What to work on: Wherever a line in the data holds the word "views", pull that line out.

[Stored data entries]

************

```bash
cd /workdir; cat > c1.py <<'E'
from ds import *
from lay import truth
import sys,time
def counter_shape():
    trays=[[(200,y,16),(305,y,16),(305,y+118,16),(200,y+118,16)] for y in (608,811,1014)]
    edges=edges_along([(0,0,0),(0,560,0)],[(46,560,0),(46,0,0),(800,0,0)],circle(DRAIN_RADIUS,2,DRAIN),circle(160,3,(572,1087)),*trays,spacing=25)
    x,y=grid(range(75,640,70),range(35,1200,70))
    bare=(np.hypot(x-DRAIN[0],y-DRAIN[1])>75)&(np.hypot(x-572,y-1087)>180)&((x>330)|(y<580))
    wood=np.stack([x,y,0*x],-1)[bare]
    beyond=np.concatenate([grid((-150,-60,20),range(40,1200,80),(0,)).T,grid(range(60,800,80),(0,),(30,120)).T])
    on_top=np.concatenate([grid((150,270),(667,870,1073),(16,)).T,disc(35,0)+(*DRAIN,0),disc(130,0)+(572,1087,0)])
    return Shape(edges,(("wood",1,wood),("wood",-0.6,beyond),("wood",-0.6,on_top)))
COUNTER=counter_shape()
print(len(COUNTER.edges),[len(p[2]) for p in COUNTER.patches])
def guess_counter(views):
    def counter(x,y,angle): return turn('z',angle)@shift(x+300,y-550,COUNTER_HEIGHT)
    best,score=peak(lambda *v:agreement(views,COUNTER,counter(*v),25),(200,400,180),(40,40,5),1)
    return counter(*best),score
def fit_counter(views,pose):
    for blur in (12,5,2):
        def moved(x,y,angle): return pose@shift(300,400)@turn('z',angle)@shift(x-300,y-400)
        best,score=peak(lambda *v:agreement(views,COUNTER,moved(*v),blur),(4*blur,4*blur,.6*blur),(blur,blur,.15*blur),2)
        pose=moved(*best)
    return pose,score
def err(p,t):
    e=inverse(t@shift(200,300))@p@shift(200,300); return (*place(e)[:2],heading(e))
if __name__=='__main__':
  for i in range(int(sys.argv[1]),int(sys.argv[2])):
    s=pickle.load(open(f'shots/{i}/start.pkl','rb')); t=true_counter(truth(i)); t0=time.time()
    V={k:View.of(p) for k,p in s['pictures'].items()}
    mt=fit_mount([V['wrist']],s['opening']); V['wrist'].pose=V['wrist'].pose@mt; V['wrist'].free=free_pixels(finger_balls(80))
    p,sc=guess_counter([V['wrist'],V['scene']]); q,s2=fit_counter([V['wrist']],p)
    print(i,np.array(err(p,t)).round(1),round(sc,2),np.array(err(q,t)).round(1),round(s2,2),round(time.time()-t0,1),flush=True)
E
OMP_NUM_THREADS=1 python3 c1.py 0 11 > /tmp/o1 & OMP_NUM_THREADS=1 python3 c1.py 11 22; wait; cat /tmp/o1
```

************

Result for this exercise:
def guess_counter(views):
    best,score=peak(lambda *v:agreement(views,COUNTER,counter(*v),25),(200,400,180),(40,40,5),1)
def fit_counter(views,pose):
        best,score=peak(lambda *v:agreement(views,COUNTER,moved(*v),blur),(4*blur,4*blur,.6*blur),(blur,blur,.15*blur),2)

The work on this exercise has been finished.